Fiction Reviews
The Secret of Life
(2001 / 2022) Paul McAuley, Gollancz, £12.99, pbk, ix + 402pp, ISBN 978-1-399-60377-5
This is a Gollancz SF Masterwork title, first published in 2001, so is now 25 years old, blimey. Having been published in 2001, it appeared on the awards short-lists in 2002 for the Arthur C. Clarke Award, the Locus Award for Best Science Fiction Novel and the BSFA Award for Best Novel. It is strange reading this novel given it is now 25 years old, as it was set in 2025 on a damaged Earth where the quest for scientific solutions is hampered by commercial greed, political infighting and a mass fear that whatever we do, we can only make things worse. Then a miracle. Scientists at the Chinese Martian base have discovered the 'Chi' -- an active micro-organism several kilometres below the surface. Very active. Left undisturbed for 2 billion years, it has super evolved and is able to swap DNA at will, maximising its survival whatever the environment. Against all protocol the 'Chi' is brought secretly back to Earth. Where it is stolen, and accidentally plunged into the pacific Ocean. Only a few weeks later, a giant slick of plankton is found growing at an exponential rate. It is sucking the seas dry of life. And the question must be asked. Who is colonising whom? And also, what can be done about it?
The novel is told over 3 parts – Life on Earth, and Life on Mars, then Fugitive Life, but first we an introduction written by Pat Cadigan in 2022, highlighting McAuley’s ability to write uncannily accurate Martian landscapes, but also the perils of trying to predict what is going to happen on Earth with two examples, one featuring the almost addictive aspects of social media, and the other, set a few years later when society was bowed by CoVID.

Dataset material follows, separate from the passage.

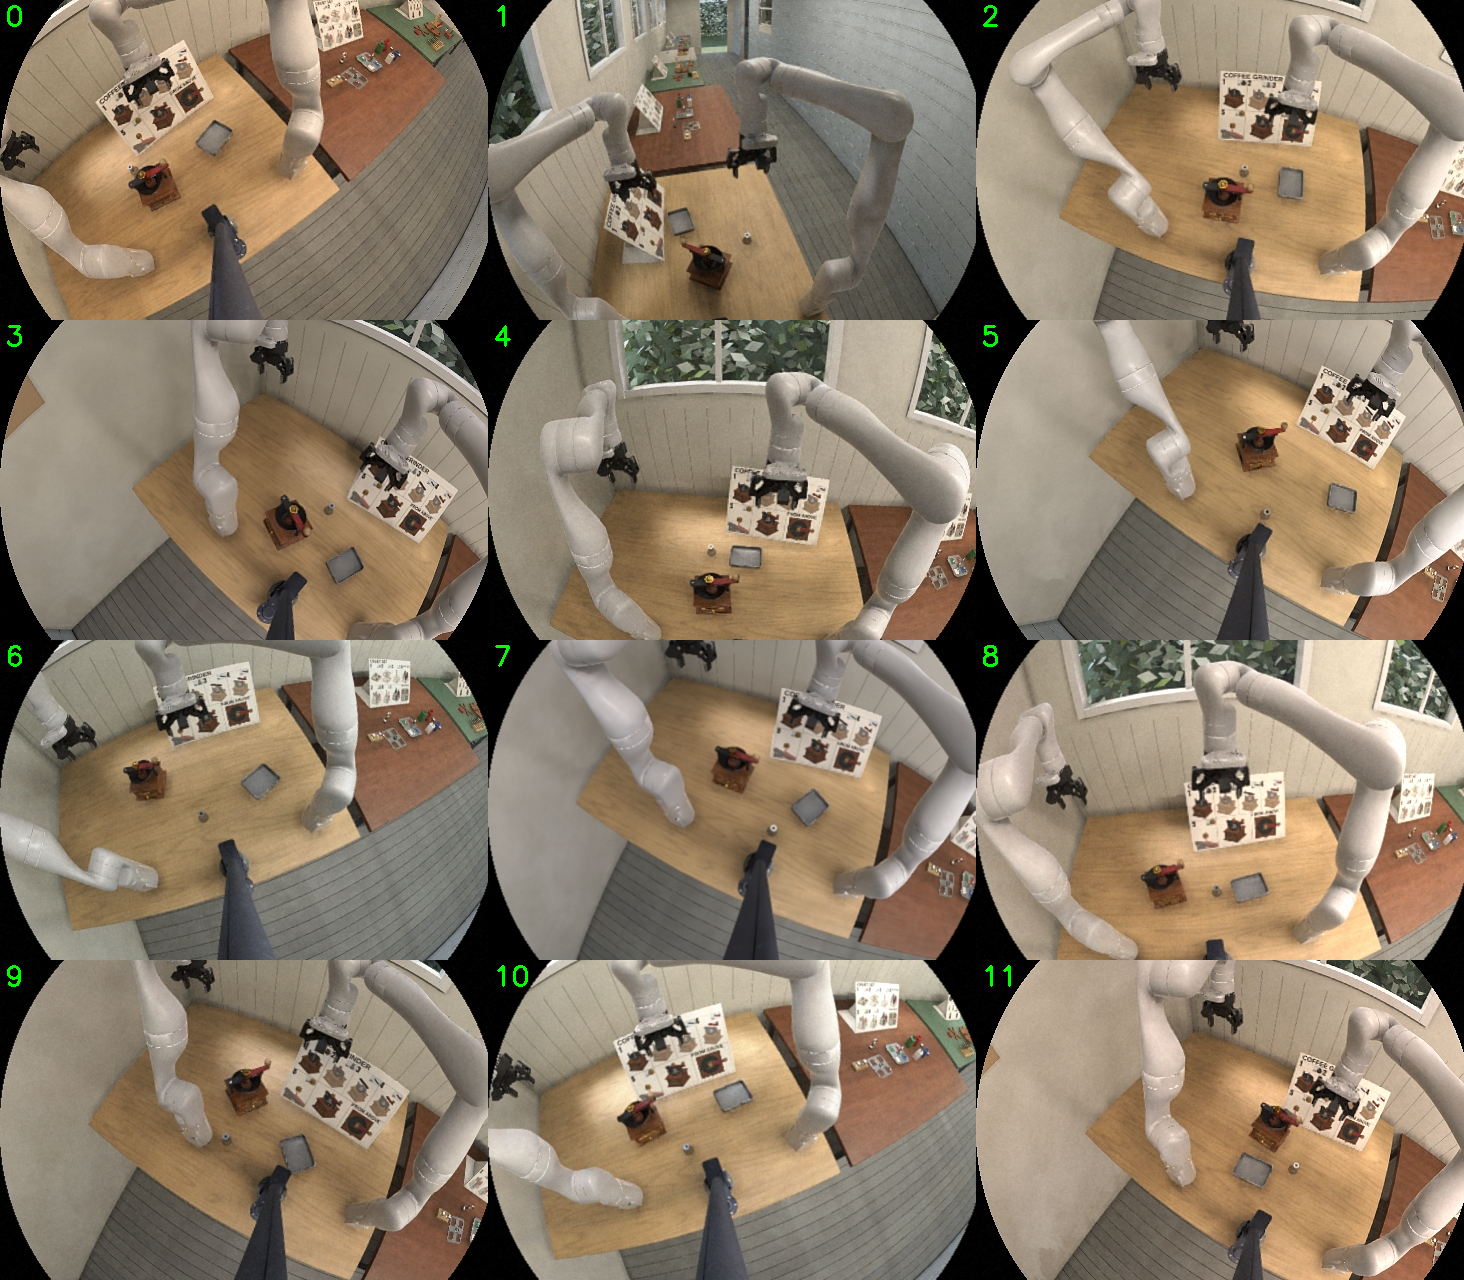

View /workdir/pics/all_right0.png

However, the uninitiated might think that Paul McAuley has written a self-help book, given the title, but what we have here is a science fiction thriller where a Chinese expedition to Mars has secretly brought back a microbe that they hope to exploit, which is no sooner released into the Pacific after a botched attempt at stealing it by the all-powerful biotech firm called Cytex. The microbe has a DNA/RNA structure which gives it the ability to adapt and it finds in the ocean the perfect conditions to grow into floating islands which also have the capacity to kill the native marine life and disrupt the food chain.
The Americans then launch their own trip to Mars, which includes genius, maverick, scientist Mariella Anders whose character really jumps off the page because she is so different to everyone else in the novel, including the Cytex scientific stickler, Penn Brown, who takes control of the mission for his own nefarious ends, or rather his company’s.
There is a real sense of adventure as the expedition journeys and lands on Mars and has a nod to The Thing as the life-form infects the Chinese party who have been boring through the surface of the planet searching for more samples of the organism “Chi”. The adventure continues as Mariella returns to Earth and goes on the run from NASA and Cytex, taking with her some samples of the Martian organism and a cat and mouse game begins as Mariella finds herself at the mercy of governments, and organisations and eco-groups, all with their own agendas, but one common way to achieve them – take control of the Chi. The plot is marred occasionally by a tendency to over explain in some weighty info-dumping passages and some tantalising side-references which turn out to be dead-ends, or just fizzle out. Apart from all this “telling”, the book is written in present-tense which I suppose adds to the immediacy of the narrative drive and sense of danger, but it may not be everyone’s cup of tea.
Given that the book is now twenty-five years old, it is interesting to see what McAuley got right when looking into his scientific crystal ball, but if anything his predictions about social divides, dominant corporations, and the super-rich are more on the ball than his extrapolations about climate change, and scientific advancements. Strangely enough, there has been some recent concerns about the over-abundance of certain types of seaweed which are both native and invasive, creating large blooms with some seaweeds becoming free-floating and then able to reattach elsewhere affecting coral reefs and some sea life as well as coastal communities, so who needs a Martian organism to mess things up? The Secret of Life starts well, but the ending is a bit of a let-down, finishing with a hopeful whimper than a bang, but it is still worth reading, and miles better than most techno/bio thrillers.